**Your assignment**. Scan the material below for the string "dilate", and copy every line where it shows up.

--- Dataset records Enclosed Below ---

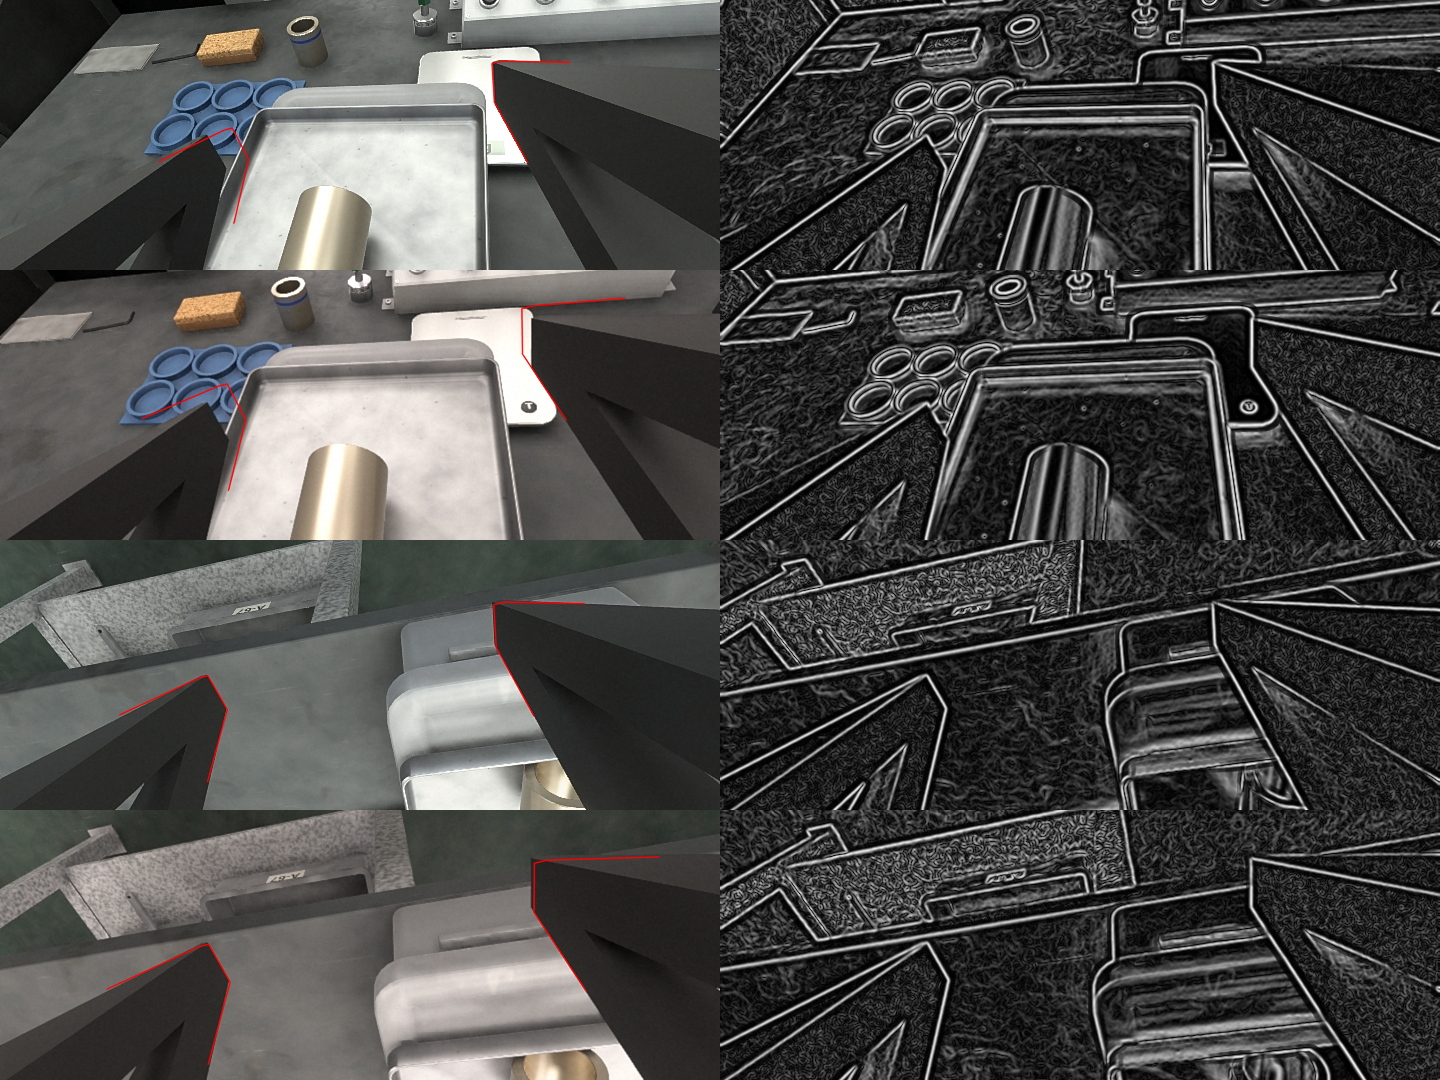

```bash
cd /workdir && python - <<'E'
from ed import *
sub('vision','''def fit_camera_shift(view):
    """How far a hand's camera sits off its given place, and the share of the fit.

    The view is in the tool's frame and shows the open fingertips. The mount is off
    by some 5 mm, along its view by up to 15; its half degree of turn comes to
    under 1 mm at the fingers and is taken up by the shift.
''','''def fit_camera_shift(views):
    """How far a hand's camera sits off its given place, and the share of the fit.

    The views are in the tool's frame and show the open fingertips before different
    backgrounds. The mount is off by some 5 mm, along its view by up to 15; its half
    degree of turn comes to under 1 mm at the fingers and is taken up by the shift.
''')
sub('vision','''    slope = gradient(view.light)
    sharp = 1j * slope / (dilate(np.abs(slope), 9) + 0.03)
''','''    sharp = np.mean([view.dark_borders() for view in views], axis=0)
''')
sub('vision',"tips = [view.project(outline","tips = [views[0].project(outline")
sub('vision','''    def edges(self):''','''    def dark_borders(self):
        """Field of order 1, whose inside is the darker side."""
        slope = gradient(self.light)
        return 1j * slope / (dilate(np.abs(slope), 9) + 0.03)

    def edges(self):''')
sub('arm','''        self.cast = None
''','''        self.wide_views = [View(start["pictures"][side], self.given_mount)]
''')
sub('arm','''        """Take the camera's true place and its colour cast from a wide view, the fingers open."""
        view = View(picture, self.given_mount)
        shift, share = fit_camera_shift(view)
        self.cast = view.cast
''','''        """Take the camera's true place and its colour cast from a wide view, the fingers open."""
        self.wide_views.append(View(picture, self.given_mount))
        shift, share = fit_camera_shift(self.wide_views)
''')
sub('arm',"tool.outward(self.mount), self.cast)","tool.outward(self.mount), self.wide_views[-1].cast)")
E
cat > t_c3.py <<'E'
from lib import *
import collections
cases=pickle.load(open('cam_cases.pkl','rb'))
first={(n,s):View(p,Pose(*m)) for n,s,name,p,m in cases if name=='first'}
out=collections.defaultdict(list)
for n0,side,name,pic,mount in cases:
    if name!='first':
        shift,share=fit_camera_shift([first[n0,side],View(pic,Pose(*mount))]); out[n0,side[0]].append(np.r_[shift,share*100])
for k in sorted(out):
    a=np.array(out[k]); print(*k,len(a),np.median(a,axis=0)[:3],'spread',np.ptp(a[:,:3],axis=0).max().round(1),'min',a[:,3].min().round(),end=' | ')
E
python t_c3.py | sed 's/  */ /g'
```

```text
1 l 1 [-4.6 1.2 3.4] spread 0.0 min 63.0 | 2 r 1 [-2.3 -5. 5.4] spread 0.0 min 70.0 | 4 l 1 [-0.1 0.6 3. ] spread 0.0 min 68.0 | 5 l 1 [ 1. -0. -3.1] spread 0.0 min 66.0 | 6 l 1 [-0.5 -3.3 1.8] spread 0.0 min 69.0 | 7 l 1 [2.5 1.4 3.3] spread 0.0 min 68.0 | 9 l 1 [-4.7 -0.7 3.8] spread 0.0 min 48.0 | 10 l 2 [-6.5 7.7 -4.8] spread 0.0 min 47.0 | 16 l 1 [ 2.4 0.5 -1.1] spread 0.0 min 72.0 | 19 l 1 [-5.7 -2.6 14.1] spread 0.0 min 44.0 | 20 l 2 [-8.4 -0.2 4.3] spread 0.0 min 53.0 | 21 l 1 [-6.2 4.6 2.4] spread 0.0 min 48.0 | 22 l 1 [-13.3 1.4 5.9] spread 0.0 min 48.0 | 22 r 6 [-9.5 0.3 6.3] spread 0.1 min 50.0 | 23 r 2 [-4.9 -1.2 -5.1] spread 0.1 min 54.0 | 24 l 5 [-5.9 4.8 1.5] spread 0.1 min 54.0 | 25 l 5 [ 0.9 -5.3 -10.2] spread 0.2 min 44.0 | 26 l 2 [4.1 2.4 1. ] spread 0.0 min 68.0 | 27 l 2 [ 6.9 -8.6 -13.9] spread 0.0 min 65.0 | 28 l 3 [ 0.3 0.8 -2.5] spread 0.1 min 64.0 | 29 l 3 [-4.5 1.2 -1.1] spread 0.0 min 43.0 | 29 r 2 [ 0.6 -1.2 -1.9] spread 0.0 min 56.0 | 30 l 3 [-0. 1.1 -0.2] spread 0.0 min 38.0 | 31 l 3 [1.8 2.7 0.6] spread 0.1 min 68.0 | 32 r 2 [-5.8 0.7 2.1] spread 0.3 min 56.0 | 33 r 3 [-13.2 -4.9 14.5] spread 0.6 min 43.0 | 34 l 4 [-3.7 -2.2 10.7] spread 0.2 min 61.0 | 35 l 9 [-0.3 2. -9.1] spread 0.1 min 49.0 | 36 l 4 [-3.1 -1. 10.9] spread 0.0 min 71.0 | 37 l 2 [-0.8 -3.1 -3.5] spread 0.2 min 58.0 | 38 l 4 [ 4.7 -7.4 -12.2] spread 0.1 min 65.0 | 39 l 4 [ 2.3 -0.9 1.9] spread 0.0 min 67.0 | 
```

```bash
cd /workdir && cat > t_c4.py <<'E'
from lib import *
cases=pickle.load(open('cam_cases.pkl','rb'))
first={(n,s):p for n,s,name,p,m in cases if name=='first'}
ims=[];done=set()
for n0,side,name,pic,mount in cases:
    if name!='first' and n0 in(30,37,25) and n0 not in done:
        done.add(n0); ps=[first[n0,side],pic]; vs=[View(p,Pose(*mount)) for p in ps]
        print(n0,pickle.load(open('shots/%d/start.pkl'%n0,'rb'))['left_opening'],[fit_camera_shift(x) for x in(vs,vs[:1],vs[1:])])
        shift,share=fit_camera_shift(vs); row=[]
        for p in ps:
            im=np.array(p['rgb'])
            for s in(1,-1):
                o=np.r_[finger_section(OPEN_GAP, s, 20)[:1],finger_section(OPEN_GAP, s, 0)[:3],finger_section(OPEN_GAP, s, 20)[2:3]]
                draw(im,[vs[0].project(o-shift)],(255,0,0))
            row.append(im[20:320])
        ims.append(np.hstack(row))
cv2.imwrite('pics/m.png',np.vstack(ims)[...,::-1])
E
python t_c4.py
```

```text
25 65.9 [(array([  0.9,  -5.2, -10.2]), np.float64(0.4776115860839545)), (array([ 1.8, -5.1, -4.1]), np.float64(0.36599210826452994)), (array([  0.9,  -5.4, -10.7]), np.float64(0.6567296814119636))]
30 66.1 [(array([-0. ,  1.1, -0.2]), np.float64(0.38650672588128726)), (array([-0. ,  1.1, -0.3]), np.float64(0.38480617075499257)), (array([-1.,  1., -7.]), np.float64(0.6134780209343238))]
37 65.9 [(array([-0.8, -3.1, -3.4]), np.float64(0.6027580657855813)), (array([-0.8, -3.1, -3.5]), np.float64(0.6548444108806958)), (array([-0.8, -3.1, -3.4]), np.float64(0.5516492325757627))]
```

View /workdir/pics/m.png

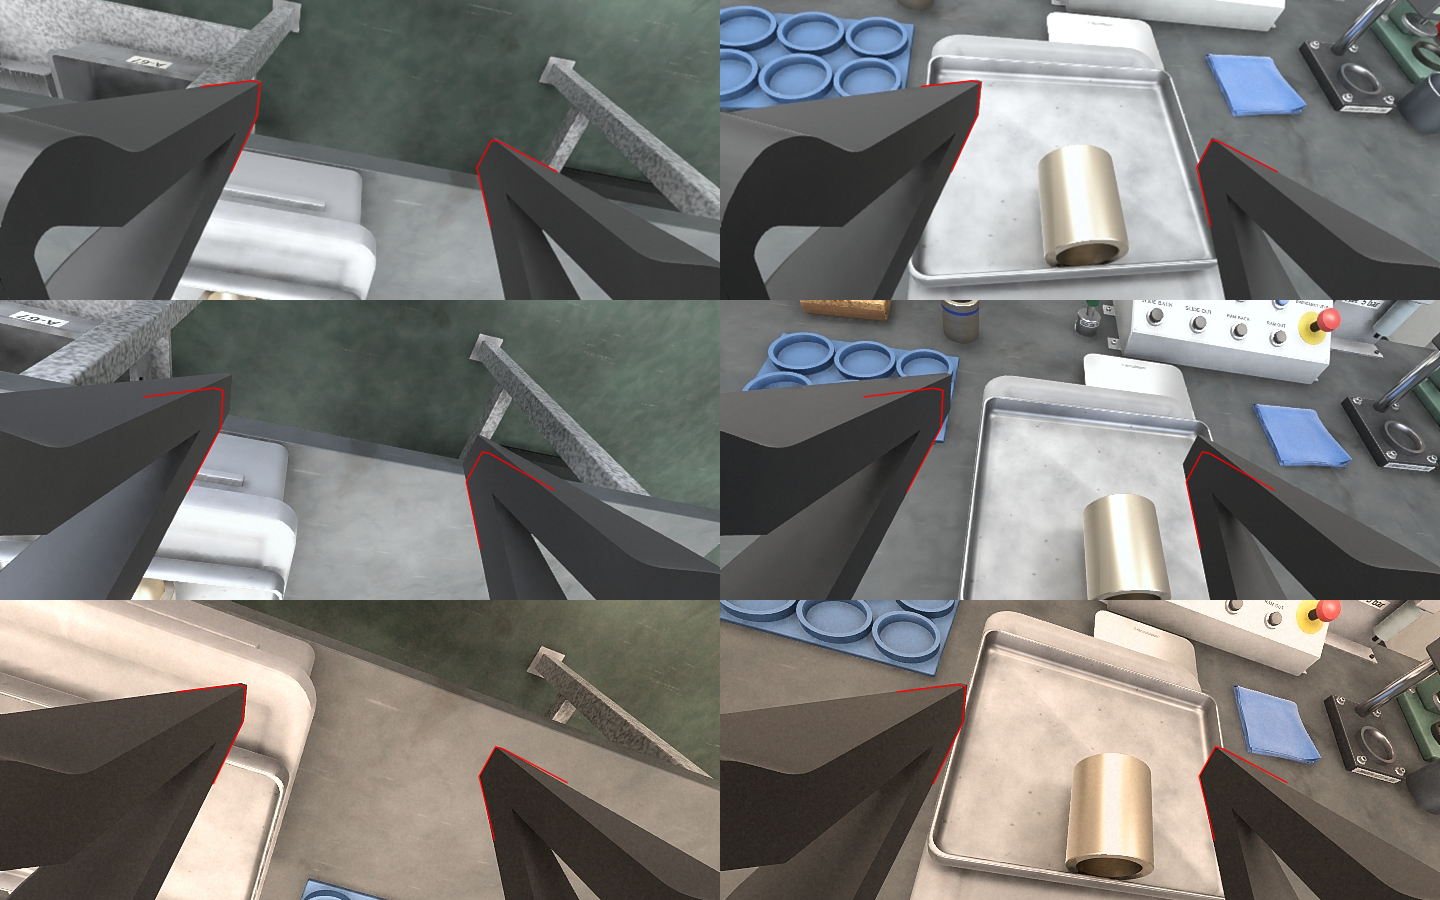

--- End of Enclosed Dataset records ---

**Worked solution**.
    sharp = 1j * slope / (dilate(np.abs(slope), 9) + 0.03)
        return 1j * slope / (dilate(np.abs(slope), 9) + 0.03)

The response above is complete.